Pendidikan yang Holistik

Sejujurnya, kita sebenarnya memahami betul bahwa orientasi pendidikan kita sungguh mulia. Hal-hal yang ideal mengenai bangsa kita, menjadi fondasi dasar konstruksi falsafah pendidikan kita (Pancasila dan UUD 1945). Siapapun menteri yang menjabat, tidak pernah membuat kebijakan yang justru melenceng dari dasar negara dan konstitusi kita.

Prof. Dr. Muhadjir Effendy misalnya, sebagai Menteri Pendidikan dan Kebudayaan memiliki tugas vital memastikan kesinambungan hubungan antara falsafah berbangsa dan bernegara, dengan falsafah pendidikan Indonesia dan kebijakan pendidikan yang diberlakukan untuk seluruh lembaga pendidikan di Indonesia.

Baca Juga  Kalau Mau Kaya, Jangan Jadi Dosen!

Dalam konteks ini, seorang menteri bertugas bukan sekedar sebagai birokrat: pejabat pelaksana tugas-tugas kenegaraan yang spesifik, sebagai pembantu presiden. Menteri juga berperan sebagai seorang filosof, pedagog dan juga perancang desain kebijakan yang pada akhirnya dilaksanakan oleh para pejabat di bawahnya secara lebih konkret.
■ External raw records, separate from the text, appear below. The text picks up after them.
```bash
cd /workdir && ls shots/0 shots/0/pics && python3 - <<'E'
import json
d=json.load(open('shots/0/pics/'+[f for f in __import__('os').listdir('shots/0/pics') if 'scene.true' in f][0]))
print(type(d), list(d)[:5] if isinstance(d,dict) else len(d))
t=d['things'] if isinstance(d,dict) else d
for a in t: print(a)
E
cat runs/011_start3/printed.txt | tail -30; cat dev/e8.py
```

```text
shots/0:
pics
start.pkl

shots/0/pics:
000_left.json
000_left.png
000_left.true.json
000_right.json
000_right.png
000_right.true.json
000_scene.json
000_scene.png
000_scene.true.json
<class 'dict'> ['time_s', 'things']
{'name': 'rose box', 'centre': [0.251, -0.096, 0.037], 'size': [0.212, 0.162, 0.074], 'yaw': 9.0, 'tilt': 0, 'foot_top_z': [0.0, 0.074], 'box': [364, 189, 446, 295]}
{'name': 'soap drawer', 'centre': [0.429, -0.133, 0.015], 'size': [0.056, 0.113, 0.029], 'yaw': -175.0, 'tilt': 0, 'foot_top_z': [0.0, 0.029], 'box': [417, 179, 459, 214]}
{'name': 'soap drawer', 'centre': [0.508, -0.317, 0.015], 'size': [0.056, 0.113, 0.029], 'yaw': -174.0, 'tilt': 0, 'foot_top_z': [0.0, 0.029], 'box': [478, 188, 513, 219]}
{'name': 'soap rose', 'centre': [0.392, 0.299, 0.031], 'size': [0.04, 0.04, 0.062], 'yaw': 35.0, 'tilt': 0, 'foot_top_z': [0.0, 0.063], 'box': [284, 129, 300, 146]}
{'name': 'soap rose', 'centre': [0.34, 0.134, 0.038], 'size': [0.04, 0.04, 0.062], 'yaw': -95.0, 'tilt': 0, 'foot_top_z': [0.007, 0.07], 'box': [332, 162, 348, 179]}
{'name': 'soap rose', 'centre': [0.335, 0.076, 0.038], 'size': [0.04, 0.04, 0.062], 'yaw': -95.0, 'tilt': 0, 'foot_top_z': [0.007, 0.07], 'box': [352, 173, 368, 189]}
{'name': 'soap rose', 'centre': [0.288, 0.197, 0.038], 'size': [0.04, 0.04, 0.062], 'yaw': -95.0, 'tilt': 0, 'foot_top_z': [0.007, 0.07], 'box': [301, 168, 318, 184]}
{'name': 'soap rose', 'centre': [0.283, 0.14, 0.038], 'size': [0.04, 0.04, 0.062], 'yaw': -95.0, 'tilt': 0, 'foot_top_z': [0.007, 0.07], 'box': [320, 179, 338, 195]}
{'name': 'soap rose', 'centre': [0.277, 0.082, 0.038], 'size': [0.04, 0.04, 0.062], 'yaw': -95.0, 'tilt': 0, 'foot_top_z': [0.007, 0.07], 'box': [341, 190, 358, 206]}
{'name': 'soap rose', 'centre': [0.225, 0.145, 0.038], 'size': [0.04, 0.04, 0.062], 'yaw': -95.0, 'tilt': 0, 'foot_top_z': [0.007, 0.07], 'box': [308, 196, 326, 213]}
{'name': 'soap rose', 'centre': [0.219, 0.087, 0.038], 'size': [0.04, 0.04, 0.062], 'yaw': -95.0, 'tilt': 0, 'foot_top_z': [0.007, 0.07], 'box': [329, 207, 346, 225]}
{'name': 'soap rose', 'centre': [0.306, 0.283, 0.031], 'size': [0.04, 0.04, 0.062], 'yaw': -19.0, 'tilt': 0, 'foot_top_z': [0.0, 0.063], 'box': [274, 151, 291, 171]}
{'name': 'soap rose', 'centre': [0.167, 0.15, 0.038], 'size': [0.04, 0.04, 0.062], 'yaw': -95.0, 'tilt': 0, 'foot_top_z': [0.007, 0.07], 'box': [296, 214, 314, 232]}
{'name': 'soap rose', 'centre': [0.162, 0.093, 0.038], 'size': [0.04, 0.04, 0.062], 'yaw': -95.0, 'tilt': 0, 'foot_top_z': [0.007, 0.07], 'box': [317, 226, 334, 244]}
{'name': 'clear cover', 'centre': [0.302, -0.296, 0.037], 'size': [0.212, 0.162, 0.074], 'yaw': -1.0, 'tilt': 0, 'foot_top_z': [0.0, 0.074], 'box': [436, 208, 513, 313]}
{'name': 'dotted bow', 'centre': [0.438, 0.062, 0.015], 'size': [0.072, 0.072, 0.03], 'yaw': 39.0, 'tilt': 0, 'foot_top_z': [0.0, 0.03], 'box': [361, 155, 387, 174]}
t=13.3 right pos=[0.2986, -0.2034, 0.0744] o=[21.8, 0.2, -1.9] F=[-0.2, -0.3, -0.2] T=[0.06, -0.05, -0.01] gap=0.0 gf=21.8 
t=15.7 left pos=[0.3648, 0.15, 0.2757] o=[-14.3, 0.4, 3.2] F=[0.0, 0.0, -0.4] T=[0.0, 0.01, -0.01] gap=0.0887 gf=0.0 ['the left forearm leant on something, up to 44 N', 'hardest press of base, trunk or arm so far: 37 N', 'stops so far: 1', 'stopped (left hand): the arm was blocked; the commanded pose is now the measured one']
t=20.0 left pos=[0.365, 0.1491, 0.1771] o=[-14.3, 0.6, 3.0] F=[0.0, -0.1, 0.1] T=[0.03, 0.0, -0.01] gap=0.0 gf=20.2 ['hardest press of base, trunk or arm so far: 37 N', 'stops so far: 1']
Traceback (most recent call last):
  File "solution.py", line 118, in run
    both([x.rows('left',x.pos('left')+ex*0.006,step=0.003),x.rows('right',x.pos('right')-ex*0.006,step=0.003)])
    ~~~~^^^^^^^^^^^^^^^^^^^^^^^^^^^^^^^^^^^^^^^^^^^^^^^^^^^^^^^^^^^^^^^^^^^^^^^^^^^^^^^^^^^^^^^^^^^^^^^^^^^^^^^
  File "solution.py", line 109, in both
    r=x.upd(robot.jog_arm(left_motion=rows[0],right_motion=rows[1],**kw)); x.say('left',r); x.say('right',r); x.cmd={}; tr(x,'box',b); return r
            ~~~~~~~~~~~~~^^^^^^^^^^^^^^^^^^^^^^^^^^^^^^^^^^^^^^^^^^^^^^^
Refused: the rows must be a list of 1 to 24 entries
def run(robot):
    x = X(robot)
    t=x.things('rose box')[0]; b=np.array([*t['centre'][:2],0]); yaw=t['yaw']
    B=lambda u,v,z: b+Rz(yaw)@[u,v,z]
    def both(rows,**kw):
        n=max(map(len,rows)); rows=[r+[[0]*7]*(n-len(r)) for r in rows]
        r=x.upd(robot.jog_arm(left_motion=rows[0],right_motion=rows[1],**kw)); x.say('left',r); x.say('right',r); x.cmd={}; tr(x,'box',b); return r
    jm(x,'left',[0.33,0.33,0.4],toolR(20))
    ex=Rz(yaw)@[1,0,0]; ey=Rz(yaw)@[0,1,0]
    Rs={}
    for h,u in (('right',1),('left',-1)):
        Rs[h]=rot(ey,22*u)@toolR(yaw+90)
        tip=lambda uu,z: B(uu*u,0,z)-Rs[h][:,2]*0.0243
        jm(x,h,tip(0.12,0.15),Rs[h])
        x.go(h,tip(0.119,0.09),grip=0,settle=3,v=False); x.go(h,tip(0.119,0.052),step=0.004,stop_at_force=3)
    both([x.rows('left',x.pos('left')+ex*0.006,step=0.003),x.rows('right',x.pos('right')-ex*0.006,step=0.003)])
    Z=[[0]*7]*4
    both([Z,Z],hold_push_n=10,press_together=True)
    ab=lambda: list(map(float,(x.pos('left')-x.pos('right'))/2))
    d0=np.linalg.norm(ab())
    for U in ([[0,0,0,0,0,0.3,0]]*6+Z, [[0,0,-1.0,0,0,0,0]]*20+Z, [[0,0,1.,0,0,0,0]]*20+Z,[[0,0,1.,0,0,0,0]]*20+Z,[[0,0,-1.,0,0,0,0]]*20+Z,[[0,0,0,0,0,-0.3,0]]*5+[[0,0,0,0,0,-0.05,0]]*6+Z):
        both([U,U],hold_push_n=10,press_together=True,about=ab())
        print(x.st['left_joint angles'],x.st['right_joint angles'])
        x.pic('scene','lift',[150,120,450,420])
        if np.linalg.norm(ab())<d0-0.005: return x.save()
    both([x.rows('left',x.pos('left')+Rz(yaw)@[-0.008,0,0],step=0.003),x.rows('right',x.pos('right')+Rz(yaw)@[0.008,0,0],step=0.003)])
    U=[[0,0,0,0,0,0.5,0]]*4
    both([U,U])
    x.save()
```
Karena berurusan dengan hal ihwal yang lebih bersifat filosofis (manusia, kemanusiaan, kebangsaan, kecerdasan, daya saing anak bangsa, dan moralitas mulia), maka “pendekatan” yang dianggap mampu menangani hal ini adalah pendekatan yang holistik.

Holistik itu – menurut bahasa orang pinggiran seperti saya dan kawan akrab saya yang tukang becak itu – adalah memikirkan segala hal dengan segala daya upaya yang sungguh-sungguh, sehingga tidak ada celah sedikit pun yang luput dari pantauan.

Hanya saja, tentu meskipun bersifat holistik, oleh karena segala keterbatasan yang ada dan tingkat kesulitan dan tantangan yang begitu tinggi, maka harus ada yang diprioritaskan.

Tantangan Digital

Dalam perbincangan kami, saya sempat berkomentar, “Anak-anak sekarang ini, lebih suka main game dengan gadget (HP pintar dan hal-hal yang semacamnya). Saya khawatir dengan generasi masa depan.”

Ternyata, curhatan saya tersebut dibalas dengan hal lain yang berseberangan. “Lha, justru anak-anak saya itu rajin belajar dengan HP yang dimiliki. Kata anak saya yang sekolah SMP, sudah tidak perlu les lagi, karena bisa belajar melalui Ruang Guru. Malah, kalau ingin tahu sesuatu yang bahkan bapaknya sama sekali tidak mengerti, bisa bertanya ke Mbah Google.”

Sekali lagi saya terkaget-kaget dengan jawaban-jawaban yang disampaikan tukang becak itu. Ternyata bukan sekadar melek politik, tetapi juga melek teknologi!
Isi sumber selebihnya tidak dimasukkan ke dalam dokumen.